Would you consider the examples below please?

"In the local ballot you must choose between the two bills put forward by your Government as a result of the debate you have had. [...] The government’s job is to sum up the local discussion. [...] The Gamemaster decides which one of the groups becomes Government."

Also, is there some sort of rule? Because it obviously isn't as simple as whether the article is 'a' or 'the'.

TIA,
Mads

(The examples come from the rules to a game to teach school children about democracy)
Mads Grøftehauge
Local time: 14:23
lower case
Explanation:
Organisations, acts, etc

Organisations, ministries, departments, treaties, acts, etc, generally take upper case when their full name (or something pretty close to it, eg, State Department) is used. Thus, European Commission, Forestry Commission, Arab League, Amnesty International, the Scottish Parliament (the parliament), the Welsh Assembly (the assembly), the Household Cavalry, Ministry of Agriculture, Department for Environment, Food & Rural Affairs (DEFRA), Treasury, Metropolitan Police, High Court, Supreme Court, Court of Appeal, Senate, Central Committee, Politburo, Oxford University, the New York Stock Exchange, Treaty of Rome, the Health and Safety at Work Act, etc.

So too the House of Commons, House of Lords, House of Representatives, St Paul's Cathedral (the cathedral), Bank of England (the Bank), Department of State (the department).

But organisations, committees, commissions, special groups, etc, that are either impermanent, ad hoc, local or relatively insignificant should be lower case. Thus: the subcommittee on journalists' rights of the National Executive Committee of the Labour Party, the international economic subcommittee of the Senate Foreign Relations Committee, the Oxford University bowls club, Market Blandings rural district council.

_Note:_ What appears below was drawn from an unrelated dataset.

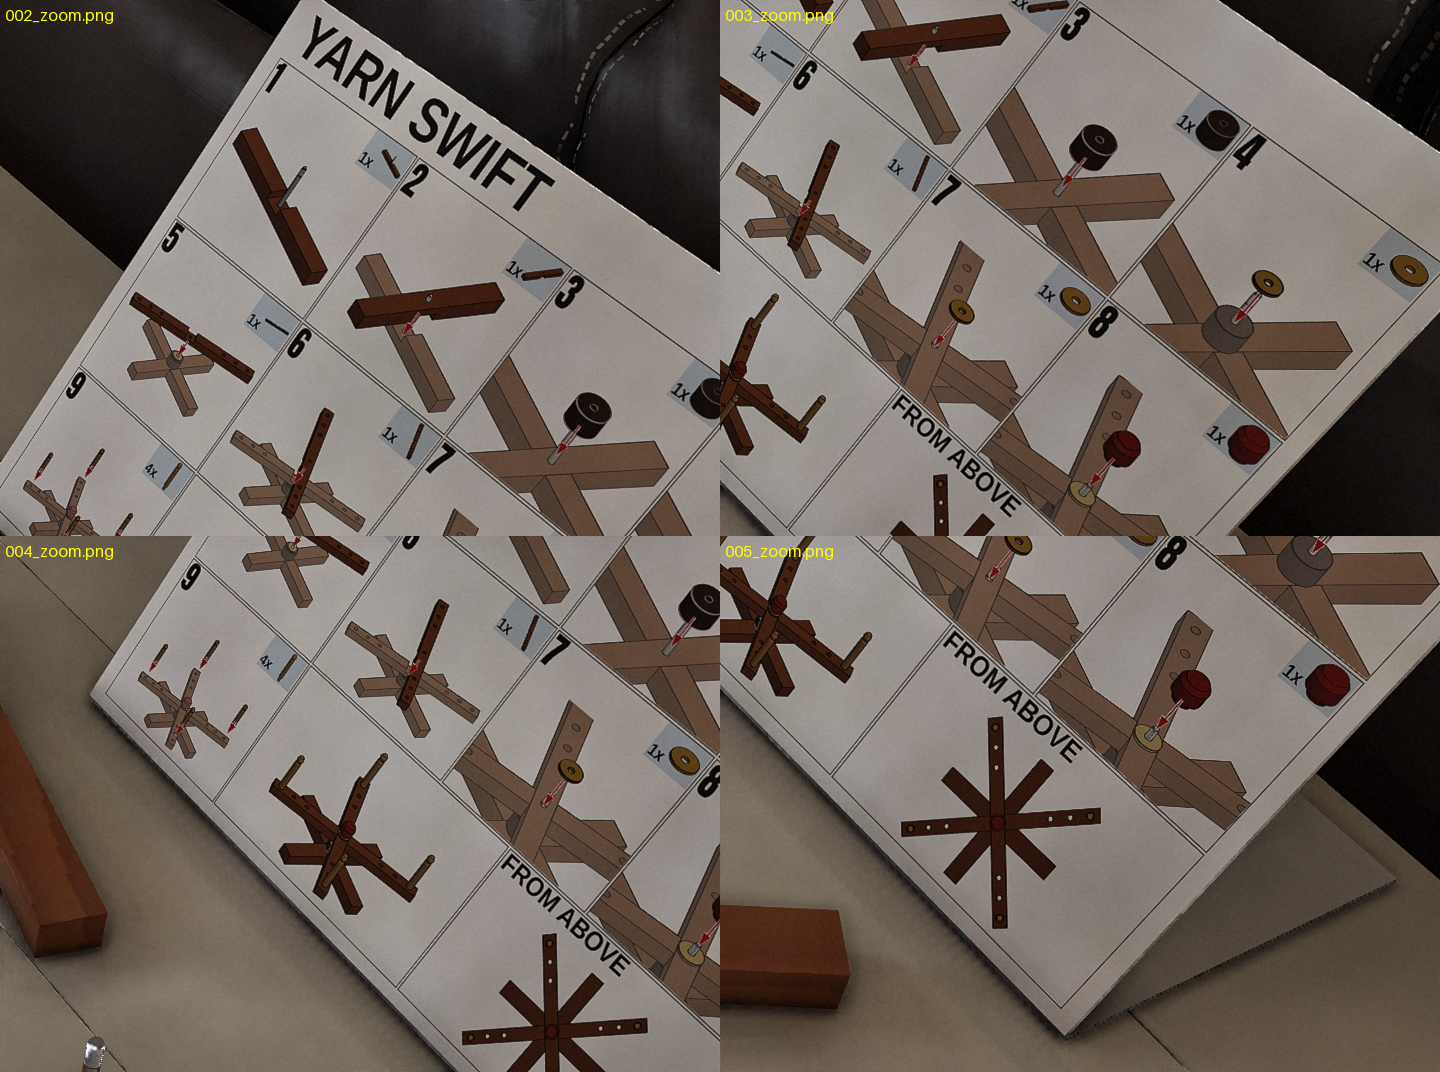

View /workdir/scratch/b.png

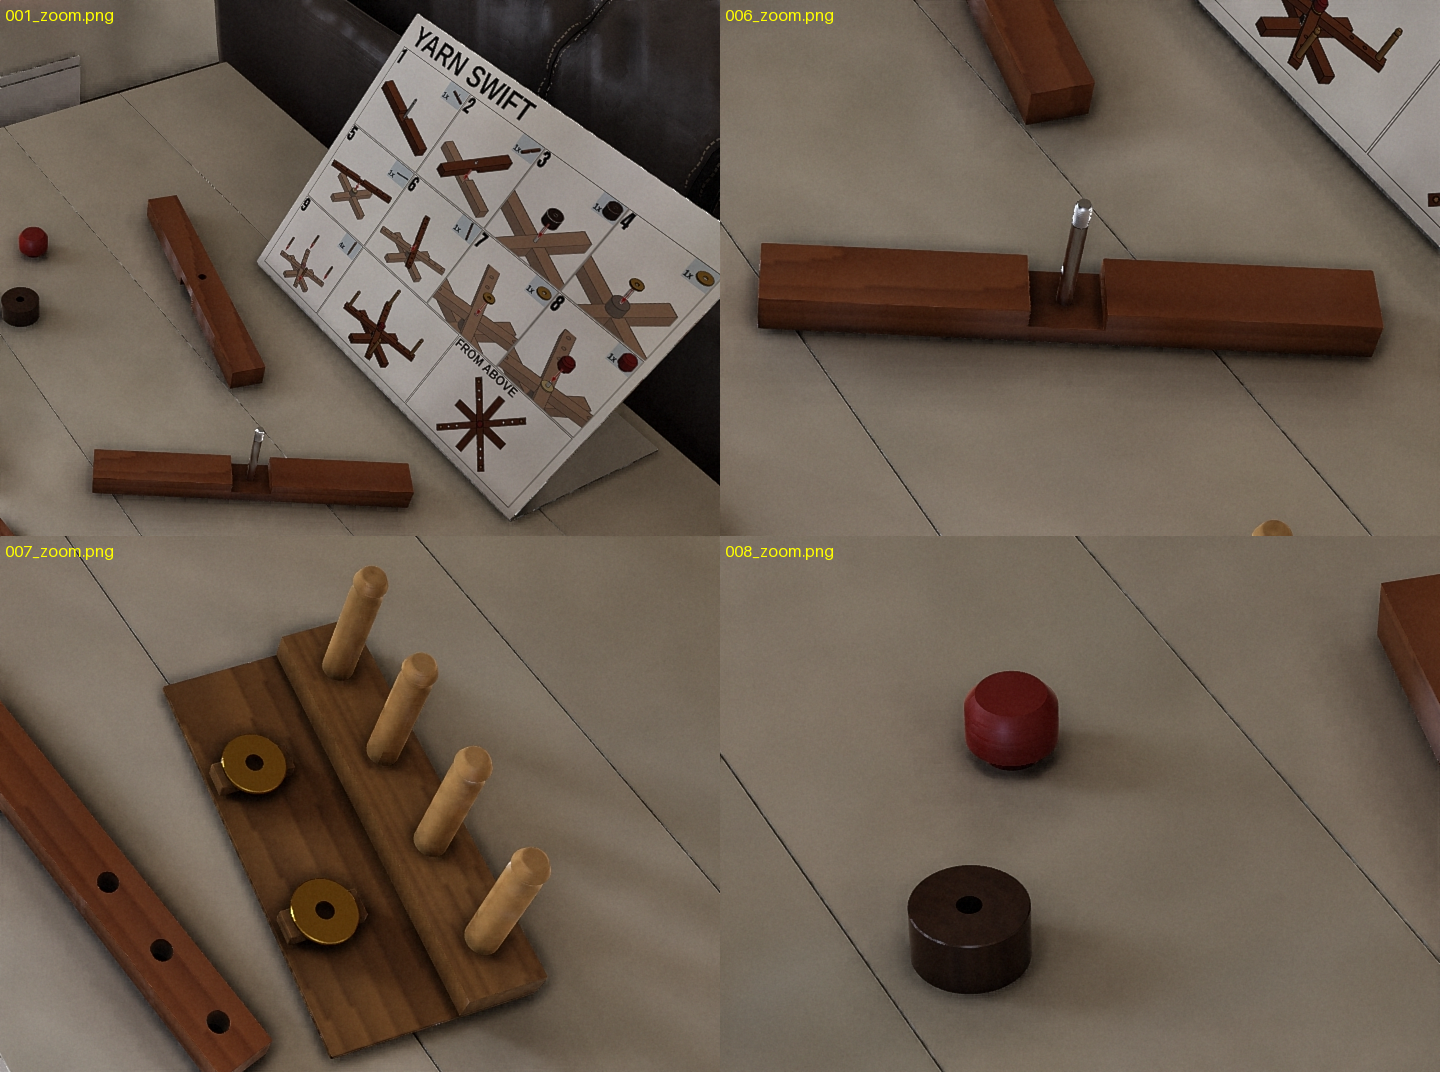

Use lower case for rough descriptions (the safety act, the American health department, the French parliament, as distinct from its National Assembly). If you are not sure whether the English translation of a foreign name is exact or not, assume it is rough and use lower case.

Parliament and Congress are upper case. But the opposition is lower case, even when used in the sense of her majesty's loyal opposition. The government, the administration and the cabinet are always lower case. In America acts given the names of their sponsors (eg, Glass-Steagall, Gramm-Rudman) are always rough descriptions and so take a lower-case act.

The full name of political parties is upper case, including the word party: Republican Party, Labour Party, Peasants' Party. Note that usually only people are Democrats, Christian Democrats, Liberal Democrats or Social Democrats; their parties, policies, committees, etc, are Democratic, Christian Democratic, Liberal Democratic or Social Democratic (although a committee may be Democrat-controlled). The exceptions are Britain's Liberal Democrat Party and Thailand's Democrat Party.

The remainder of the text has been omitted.